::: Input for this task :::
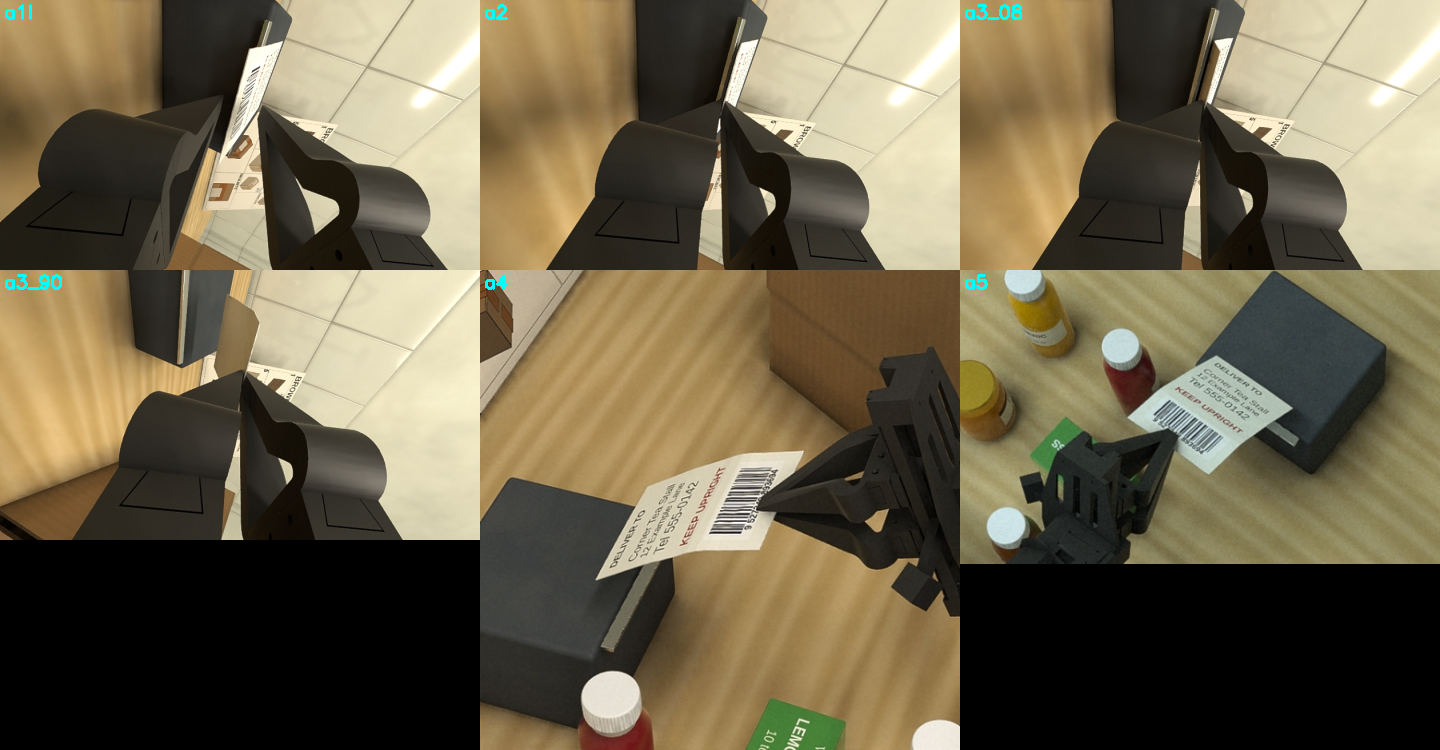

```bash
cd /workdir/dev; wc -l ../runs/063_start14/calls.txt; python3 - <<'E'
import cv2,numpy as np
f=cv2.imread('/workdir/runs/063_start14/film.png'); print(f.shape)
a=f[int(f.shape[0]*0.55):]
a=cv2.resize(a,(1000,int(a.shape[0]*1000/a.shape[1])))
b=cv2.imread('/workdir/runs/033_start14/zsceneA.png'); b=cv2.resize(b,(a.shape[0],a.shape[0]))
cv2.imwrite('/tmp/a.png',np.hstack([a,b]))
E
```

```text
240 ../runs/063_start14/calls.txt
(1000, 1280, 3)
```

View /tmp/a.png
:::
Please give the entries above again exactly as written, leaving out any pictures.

```bash
cd /workdir/dev; wc -l ../runs/063_start14/calls.txt; python3 - <<'E'
import cv2,numpy as np
f=cv2.imread('/workdir/runs/063_start14/film.png'); print(f.shape)
a=f[int(f.shape[0]*0.55):]
a=cv2.resize(a,(1000,int(a.shape[0]*1000/a.shape[1])))
b=cv2.imread('/workdir/runs/033_start14/zsceneA.png'); b=cv2.resize(b,(a.shape[0],a.shape[0]))
cv2.imwrite('/tmp/a.png',np.hstack([a,b]))
E
```

```text
240 ../runs/063_start14/calls.txt
(1000, 1280, 3)
```

View /tmp/a.png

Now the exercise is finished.